By William Wolf

UP AND DOWN  Send This Review to a Friend

Director Jan Hrebejk’s view of the Czech Republic in the post-Communist era doesn’t seem much like the Czechoslovakia I visited when it was under Communist control and on another occasion just before the big upheaval. He and screenwriter Peter Jarchovsky see Prague as rife with thieves, illegal immigrant and racists. True, there is also the mix of family problems that exist under any system, but the film attempts a panorama of bits and pieces of contemporary life, and together, they provide an overview.

“Up and Down” therefore is disjointed, although some of the characters come together in different ways. The central family undergoing stress includes a wife whose much older husband is discovered to have a brain tumor and require surgery, the professor’s bitter ex-wife who resents his marriage to the younger, more attractive woman, and the professor’s son with his former wife. The son had an affair with the woman who was to become his stepmother when she chose the father for her husband instead of the youth. Complicated?

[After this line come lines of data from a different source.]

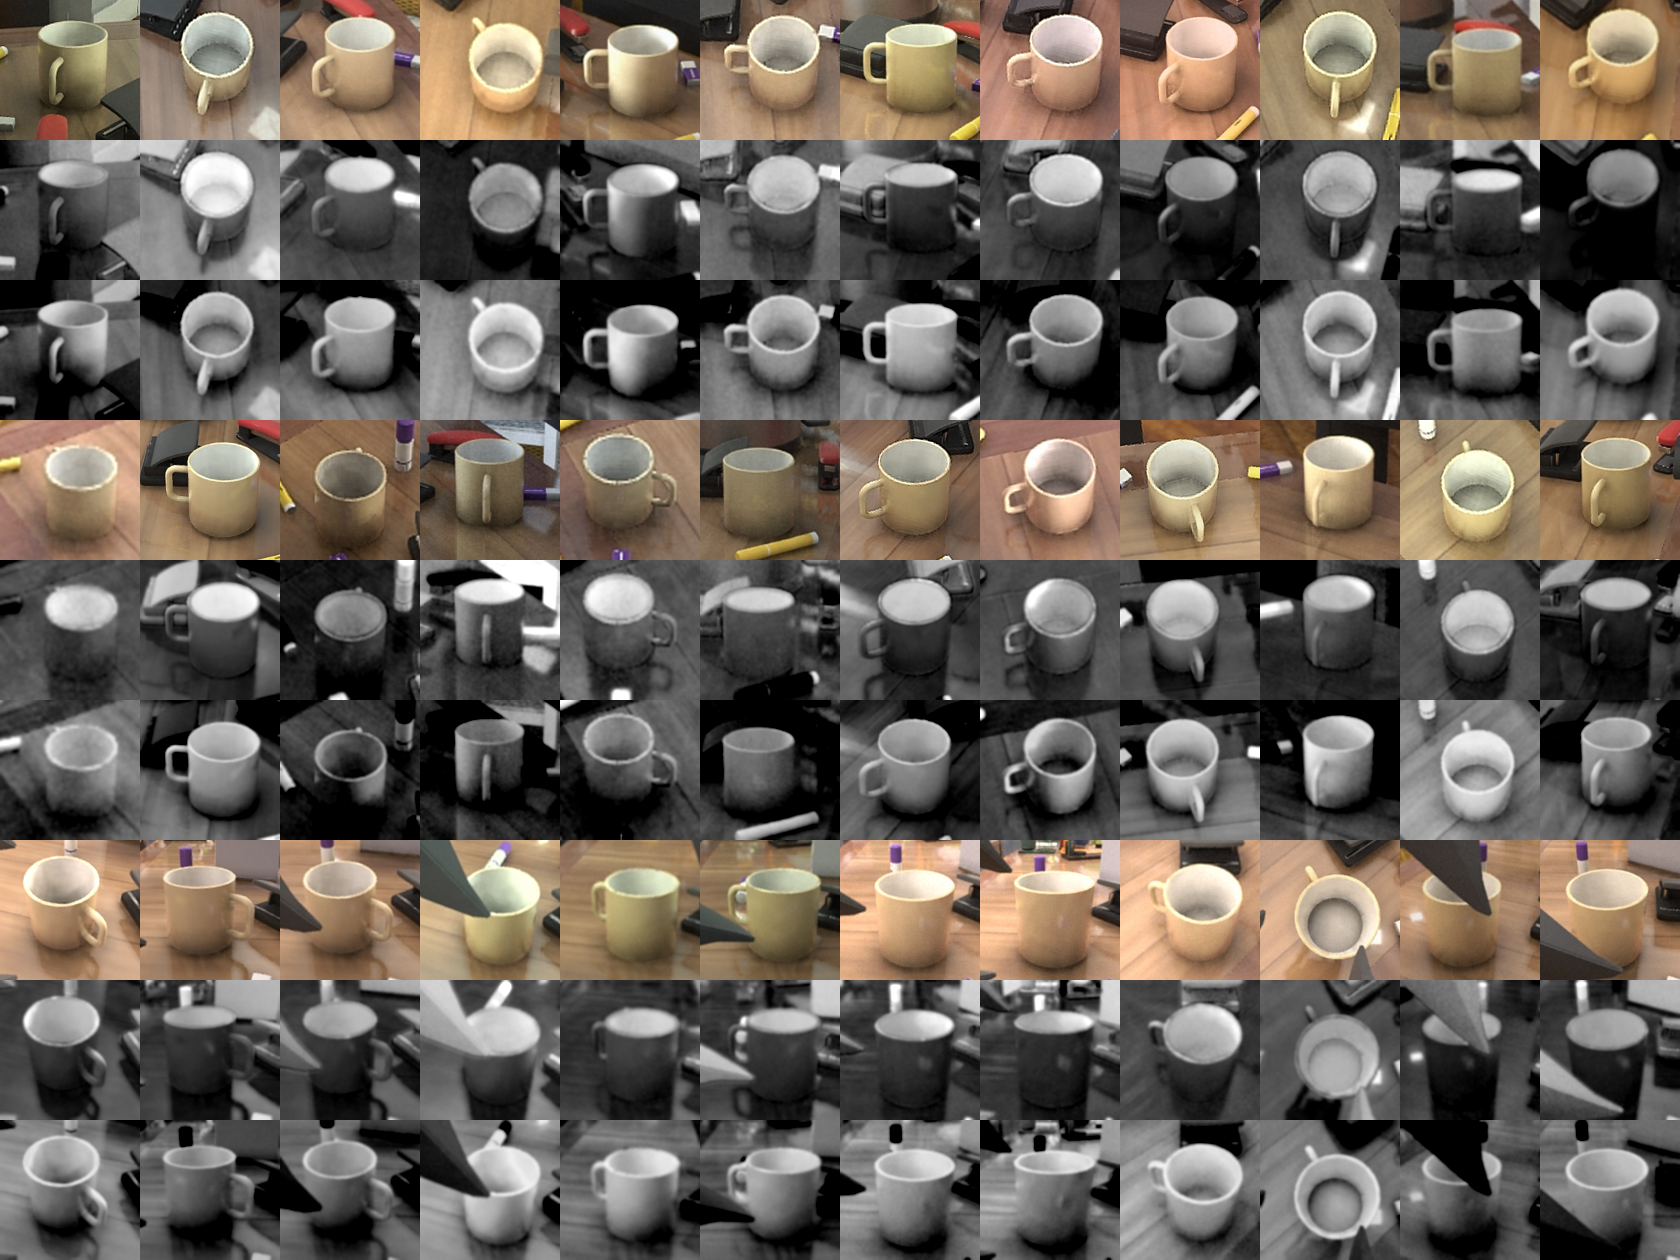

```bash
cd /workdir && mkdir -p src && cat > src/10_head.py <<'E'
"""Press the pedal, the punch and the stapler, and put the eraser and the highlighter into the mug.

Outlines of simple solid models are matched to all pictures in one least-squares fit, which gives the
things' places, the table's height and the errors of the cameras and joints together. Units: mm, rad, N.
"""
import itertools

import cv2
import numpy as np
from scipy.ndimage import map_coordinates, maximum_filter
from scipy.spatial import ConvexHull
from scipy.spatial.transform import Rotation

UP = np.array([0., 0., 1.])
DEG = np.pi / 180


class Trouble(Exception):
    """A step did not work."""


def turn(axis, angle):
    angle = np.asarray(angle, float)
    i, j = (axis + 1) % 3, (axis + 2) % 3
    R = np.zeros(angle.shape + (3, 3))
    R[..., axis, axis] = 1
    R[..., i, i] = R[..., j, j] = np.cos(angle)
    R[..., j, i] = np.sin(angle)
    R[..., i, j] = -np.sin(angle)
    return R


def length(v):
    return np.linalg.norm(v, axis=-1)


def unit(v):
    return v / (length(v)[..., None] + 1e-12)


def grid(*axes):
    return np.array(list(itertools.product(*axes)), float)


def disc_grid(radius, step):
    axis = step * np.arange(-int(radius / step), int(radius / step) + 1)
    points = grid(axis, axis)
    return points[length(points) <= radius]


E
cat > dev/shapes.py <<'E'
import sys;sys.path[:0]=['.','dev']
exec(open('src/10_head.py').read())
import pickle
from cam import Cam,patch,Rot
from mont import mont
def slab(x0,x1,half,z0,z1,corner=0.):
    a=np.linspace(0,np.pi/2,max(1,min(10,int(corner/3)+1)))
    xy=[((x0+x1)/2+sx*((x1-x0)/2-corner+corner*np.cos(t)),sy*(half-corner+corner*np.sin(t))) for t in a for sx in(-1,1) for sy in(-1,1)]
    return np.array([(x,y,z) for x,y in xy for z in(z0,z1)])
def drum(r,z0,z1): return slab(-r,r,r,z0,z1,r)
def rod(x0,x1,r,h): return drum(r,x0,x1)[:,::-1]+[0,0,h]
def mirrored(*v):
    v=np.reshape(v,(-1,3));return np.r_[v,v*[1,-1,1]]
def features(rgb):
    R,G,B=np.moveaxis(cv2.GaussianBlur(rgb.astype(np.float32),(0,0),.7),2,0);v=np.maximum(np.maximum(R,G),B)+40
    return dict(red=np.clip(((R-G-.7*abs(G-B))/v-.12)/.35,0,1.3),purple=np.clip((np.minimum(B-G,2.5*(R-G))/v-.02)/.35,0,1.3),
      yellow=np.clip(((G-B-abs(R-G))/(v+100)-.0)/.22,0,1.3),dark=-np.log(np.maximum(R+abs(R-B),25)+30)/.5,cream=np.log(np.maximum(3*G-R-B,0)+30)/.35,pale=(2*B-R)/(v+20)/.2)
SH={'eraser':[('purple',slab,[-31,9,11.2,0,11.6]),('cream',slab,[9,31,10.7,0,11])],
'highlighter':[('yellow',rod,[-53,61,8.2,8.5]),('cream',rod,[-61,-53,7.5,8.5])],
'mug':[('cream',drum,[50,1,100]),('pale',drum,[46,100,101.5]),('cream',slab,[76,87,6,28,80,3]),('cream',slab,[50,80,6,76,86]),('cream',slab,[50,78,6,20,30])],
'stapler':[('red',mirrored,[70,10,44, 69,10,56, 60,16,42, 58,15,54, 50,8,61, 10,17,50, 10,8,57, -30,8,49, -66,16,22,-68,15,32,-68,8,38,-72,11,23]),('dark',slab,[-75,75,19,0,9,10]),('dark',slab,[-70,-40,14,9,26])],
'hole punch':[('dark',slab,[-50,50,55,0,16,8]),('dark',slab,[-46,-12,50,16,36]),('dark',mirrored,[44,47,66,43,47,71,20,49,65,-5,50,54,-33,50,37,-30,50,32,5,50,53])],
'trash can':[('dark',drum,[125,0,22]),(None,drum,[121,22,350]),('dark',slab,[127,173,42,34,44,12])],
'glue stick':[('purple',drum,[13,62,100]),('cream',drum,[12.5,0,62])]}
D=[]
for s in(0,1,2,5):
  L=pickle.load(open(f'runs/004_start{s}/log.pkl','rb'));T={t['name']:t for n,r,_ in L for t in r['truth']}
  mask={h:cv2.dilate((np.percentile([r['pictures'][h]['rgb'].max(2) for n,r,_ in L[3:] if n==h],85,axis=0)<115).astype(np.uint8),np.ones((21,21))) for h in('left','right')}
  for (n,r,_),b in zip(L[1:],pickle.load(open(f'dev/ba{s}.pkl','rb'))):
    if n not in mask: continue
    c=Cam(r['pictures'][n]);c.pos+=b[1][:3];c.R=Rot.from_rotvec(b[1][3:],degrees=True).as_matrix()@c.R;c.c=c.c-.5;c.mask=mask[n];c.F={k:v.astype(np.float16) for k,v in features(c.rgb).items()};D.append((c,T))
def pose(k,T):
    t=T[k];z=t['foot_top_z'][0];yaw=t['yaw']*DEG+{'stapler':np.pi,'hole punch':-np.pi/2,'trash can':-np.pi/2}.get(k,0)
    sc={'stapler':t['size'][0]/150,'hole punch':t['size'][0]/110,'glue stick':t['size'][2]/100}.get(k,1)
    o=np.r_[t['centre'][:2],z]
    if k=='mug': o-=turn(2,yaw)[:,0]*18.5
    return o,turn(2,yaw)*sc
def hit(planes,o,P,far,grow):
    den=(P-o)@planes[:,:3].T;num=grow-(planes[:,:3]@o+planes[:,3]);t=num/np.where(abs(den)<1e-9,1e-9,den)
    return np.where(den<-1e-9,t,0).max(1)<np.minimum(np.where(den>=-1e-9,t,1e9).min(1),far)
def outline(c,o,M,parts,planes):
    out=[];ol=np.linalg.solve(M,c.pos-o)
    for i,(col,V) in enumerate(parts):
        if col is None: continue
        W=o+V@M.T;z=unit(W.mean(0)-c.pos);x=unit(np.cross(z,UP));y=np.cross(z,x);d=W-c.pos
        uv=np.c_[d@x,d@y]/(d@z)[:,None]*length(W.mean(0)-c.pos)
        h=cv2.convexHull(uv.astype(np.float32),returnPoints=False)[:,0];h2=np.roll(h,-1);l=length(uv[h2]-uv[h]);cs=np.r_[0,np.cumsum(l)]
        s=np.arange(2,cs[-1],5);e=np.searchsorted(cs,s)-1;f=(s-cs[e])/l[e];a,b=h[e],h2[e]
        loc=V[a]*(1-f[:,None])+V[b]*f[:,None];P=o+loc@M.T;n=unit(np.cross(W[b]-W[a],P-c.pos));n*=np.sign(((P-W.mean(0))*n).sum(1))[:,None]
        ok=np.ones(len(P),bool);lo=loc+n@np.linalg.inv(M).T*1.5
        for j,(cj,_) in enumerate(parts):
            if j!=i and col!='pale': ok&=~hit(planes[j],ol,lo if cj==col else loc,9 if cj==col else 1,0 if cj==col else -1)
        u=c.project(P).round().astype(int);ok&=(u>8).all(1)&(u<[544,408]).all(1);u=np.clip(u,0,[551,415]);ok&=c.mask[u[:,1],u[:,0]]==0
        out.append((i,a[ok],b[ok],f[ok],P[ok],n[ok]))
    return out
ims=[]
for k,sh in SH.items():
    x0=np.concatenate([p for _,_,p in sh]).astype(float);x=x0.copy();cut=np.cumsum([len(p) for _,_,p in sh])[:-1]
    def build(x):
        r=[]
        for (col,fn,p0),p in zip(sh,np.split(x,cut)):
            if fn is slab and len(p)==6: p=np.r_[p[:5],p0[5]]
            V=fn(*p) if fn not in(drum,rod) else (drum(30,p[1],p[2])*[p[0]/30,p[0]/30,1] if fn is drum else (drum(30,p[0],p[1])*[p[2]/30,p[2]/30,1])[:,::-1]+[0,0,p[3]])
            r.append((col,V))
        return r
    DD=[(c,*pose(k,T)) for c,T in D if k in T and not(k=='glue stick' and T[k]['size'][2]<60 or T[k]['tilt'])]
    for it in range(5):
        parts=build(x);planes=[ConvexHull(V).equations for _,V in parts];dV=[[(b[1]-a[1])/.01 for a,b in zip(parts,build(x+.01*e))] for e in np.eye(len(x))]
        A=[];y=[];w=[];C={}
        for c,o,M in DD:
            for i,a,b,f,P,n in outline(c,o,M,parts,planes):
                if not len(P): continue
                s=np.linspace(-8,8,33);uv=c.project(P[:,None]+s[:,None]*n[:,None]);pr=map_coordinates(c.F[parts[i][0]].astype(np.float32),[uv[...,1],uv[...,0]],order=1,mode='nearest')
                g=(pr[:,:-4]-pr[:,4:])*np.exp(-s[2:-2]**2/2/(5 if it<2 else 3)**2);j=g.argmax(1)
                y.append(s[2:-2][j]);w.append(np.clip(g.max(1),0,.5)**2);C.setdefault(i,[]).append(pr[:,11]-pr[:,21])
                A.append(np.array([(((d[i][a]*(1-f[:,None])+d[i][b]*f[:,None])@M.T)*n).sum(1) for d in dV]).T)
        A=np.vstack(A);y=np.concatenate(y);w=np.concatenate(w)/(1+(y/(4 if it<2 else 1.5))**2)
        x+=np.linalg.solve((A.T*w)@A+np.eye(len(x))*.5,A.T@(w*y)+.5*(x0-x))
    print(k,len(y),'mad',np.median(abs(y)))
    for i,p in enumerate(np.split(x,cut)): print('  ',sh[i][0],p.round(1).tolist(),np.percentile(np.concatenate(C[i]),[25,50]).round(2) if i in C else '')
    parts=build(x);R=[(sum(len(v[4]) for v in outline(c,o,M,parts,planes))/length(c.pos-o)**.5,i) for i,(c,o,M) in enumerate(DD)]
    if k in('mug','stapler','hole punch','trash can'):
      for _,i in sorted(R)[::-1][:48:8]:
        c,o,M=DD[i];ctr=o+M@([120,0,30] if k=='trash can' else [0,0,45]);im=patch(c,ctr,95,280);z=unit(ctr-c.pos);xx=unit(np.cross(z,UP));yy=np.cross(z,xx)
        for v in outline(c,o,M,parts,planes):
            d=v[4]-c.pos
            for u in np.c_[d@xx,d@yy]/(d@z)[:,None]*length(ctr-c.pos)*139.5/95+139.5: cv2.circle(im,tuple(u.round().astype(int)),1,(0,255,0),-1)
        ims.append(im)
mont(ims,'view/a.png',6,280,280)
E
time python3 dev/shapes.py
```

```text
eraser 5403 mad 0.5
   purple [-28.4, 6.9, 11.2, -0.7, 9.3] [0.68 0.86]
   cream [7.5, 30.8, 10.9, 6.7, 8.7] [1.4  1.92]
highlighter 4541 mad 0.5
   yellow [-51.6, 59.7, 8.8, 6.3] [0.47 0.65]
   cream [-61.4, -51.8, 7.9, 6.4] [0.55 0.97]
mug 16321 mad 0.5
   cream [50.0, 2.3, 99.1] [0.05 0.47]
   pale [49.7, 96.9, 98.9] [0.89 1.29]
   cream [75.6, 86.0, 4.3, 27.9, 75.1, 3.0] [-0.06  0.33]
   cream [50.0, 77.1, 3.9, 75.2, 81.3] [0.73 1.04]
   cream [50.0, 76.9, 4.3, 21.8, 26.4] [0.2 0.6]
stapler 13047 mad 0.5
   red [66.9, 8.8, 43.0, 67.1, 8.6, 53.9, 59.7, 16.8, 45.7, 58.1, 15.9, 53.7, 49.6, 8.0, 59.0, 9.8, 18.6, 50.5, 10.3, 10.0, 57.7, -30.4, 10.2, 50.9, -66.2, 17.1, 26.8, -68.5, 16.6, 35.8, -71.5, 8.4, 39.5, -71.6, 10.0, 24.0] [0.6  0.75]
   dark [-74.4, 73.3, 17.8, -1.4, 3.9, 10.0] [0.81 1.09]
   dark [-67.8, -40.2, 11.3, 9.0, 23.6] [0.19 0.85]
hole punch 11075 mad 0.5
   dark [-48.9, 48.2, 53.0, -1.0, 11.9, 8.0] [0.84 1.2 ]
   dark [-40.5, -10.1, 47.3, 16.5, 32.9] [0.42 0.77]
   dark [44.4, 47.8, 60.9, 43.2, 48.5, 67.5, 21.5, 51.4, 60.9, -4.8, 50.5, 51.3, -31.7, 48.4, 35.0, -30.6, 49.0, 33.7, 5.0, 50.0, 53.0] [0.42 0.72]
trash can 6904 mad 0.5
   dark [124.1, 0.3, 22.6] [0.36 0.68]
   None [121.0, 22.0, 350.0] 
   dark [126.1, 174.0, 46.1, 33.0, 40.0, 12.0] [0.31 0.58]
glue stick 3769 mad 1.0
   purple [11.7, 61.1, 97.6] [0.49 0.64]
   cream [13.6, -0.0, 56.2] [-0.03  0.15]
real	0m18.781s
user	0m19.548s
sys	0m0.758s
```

Most interesting is the role of the son, Martin, played by Petr Forman, in real life the son of renowned Czech director Milos Forman, who was a major force in the revitalization of Czech films in the 1960s. The younger Forman is quite handsome in a rough-hewn way and suited to playing the rebellious Martin, who has moved to Australia where he has a happy life with a wife and child. He returns to Prague to visit his ailing father, as well as his complaining, resentful mother.

There is comic relief provided by bumbling thieves who masquerade behind a pawn shop, as well as comedy with underlying sadness involving a woman so desperate for a baby that she wants to kidnap one, and her dunce of a soccer-loving husband with a jail record who cannot find a job he can hold. All of these roles have been well cast.

Striking an added note of realism, director Hrebejk has cast Vaclav Havel playing himself in a cameo. “Up and Down” is mostly up when it comes to being entertaining in its view of life in the Czech Republic even though as a whole the film is not as deep as it might be. A Sony Pictures Classics release.